3. Format the USB flash drive partition
mkdosfs -F 32 -n "RESCUE701" /dev/sdX1
It is crucially important that the label of the partition is "RESCUExyz" with x.yz being the version number of System Rescue you are putting on the flash drive. This label is used to find the root file system. If you are upgrading a flash disk from a previous System Rescue version, fatlabel /dev/sdX1 RESCUExyz
will do.
4. Copy over files
Mount the partition created in step 3 above, e.g. to /mnt/RESCUE701
.
Copy the boot
, EFI
and sysresccd
directories from the (extracted) ISO over to the root of your flash drive partition.

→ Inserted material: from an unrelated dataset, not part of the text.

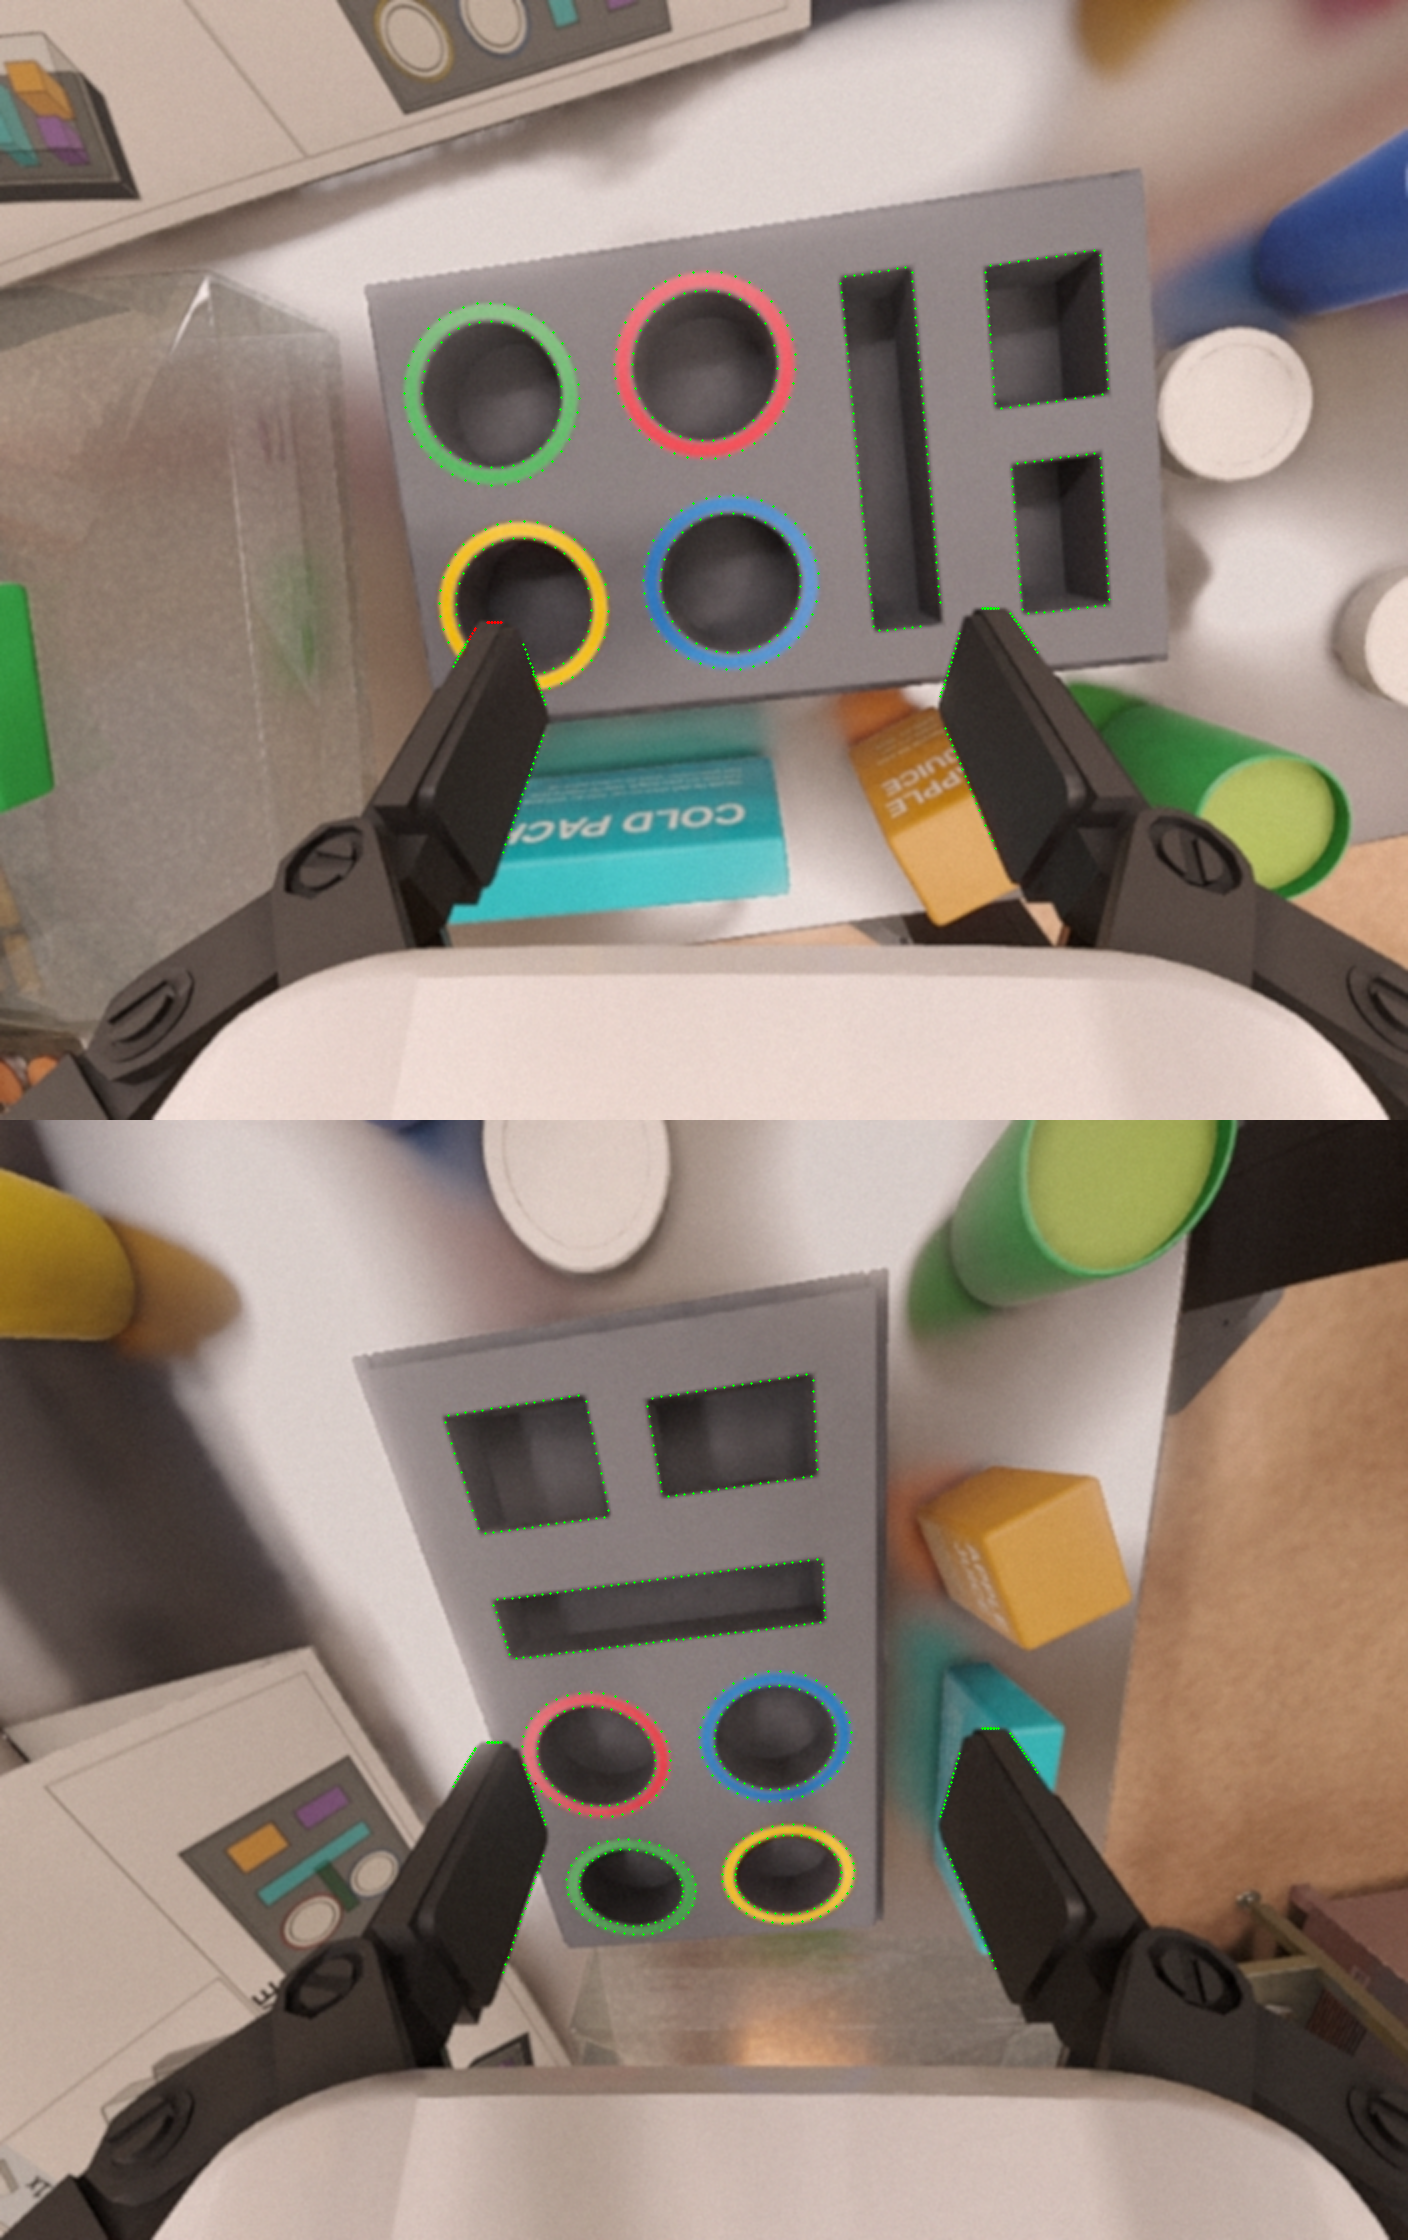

5. Install grub for EFI mode boot
grub-install --target=x86_64-efi --recheck --removable --efi-directory=/mnt/RESCUE701/ --boot-directory=/mnt/RESCUE701/boot/
This will install your OS version of grub to the USB flash drive in EFI mode.
Copy boot/grub/grubsrcd.cfg
from the extracted ISO (or the Flash drive, it is there already) to /mnt/RESCUE701/boot/grub/grub.cfg
renaming the file. That way your grub will find the config prepared by the System Rescue developers, too.
6. Install syslinux for BIOS mode boot
You may need apt install syslinux
if you don't have syslinux installed already.
Install syslinux on the USB flash drive partition:
syslinux -i /dev/sdX1
Copy isolinux/isolinux.cfg
from the extracted ISO to /mnt/RESCUE701/syslinux.cfg
renaming the file.
Overwrite the boot code in the MBR with the one from syslinux:
dd bs=440 count=1 conv=notrunc if=/usr/lib/syslinux/mbr/mbr.bin of=/dev/sdX
You may want to uncomment the "Hardware Information (HDT)" section in
/mnt/RESCUE701/sysresccd/boot/syslinux/sysresccd_tail.cfg
to enable that feature. Just because you can .
Unmount the flash drive and try booting from it in BIOS mode and UEFI mode. Both should™ work.
If you see messages like "Secure Boot forbids loading module" ... you need to (temporarily) disable secure boot.
The upstream bug report has an info on how to enable secure boot if you really need it. But this alters the system that you are debugging, so disabling secure boot is probably better where you can.
I hope this will be good for two or so years again.